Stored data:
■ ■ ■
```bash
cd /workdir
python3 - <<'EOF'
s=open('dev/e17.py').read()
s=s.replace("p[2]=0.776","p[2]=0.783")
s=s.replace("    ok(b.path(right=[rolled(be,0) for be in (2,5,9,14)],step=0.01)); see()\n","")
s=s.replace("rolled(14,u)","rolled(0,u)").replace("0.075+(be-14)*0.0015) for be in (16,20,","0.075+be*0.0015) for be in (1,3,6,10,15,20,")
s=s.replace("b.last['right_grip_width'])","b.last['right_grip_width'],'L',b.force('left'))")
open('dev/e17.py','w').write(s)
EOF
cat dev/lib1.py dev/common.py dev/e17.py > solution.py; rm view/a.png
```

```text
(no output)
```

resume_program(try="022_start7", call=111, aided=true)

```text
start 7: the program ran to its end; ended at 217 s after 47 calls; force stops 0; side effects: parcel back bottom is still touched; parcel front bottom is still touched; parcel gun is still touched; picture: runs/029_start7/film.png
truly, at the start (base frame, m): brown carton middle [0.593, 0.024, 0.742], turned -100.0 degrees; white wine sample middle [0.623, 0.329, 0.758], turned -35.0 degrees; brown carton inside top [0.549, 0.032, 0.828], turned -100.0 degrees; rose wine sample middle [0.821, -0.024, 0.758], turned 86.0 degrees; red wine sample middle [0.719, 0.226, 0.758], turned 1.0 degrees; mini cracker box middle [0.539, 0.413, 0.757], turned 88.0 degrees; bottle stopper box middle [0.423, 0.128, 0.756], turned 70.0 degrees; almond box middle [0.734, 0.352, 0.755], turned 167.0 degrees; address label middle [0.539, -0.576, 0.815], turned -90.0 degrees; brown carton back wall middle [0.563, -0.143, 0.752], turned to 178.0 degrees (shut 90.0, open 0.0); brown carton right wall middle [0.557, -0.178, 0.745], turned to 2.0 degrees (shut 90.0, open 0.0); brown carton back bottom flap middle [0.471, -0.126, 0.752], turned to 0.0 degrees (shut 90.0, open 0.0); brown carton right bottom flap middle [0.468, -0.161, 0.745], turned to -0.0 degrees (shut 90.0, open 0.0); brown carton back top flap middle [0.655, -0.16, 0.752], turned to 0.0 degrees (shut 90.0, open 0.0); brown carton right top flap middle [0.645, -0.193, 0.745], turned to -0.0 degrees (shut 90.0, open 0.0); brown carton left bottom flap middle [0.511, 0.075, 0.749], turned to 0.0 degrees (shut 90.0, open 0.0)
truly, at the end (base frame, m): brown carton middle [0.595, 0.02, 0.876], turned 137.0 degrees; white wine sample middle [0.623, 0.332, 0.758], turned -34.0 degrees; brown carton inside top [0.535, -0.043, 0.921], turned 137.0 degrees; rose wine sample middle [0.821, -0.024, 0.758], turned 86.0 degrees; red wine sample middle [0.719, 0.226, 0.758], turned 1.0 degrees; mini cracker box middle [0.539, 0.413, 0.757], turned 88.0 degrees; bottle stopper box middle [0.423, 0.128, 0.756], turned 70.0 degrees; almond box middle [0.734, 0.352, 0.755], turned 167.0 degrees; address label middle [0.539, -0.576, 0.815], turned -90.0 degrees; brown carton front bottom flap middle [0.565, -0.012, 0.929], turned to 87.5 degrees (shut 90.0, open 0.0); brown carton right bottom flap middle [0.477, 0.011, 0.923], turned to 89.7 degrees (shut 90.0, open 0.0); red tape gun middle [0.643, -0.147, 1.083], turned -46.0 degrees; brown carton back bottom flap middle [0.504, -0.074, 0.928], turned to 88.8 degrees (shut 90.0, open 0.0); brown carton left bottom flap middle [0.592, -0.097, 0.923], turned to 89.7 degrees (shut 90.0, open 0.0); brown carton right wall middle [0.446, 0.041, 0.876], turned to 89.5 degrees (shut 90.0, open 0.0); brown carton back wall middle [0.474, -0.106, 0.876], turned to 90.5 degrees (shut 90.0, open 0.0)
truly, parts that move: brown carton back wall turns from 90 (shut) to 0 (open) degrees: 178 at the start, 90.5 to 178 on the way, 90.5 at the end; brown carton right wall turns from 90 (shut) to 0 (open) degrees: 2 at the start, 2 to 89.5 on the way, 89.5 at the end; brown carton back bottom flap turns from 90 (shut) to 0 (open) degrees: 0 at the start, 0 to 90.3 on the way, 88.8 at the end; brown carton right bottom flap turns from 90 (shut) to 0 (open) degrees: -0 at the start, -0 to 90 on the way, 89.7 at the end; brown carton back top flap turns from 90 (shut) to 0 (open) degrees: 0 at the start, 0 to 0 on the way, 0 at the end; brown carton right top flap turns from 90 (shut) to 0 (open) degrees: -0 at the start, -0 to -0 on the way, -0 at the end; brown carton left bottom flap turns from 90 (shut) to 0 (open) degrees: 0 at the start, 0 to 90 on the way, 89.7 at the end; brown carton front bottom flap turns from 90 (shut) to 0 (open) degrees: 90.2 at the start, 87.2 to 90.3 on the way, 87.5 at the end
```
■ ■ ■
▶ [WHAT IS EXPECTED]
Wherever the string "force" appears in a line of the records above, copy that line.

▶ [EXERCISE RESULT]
s=s.replace("b.last['right_grip_width'])","b.last['right_grip_width'],'L',b.force('left'))")
start 7: the program ran to its end; ended at 217 s after 47 calls; force stops 0; side effects: parcel back bottom is still touched; parcel front bottom is still touched; parcel gun is still touched; picture: runs/029_start7/film.png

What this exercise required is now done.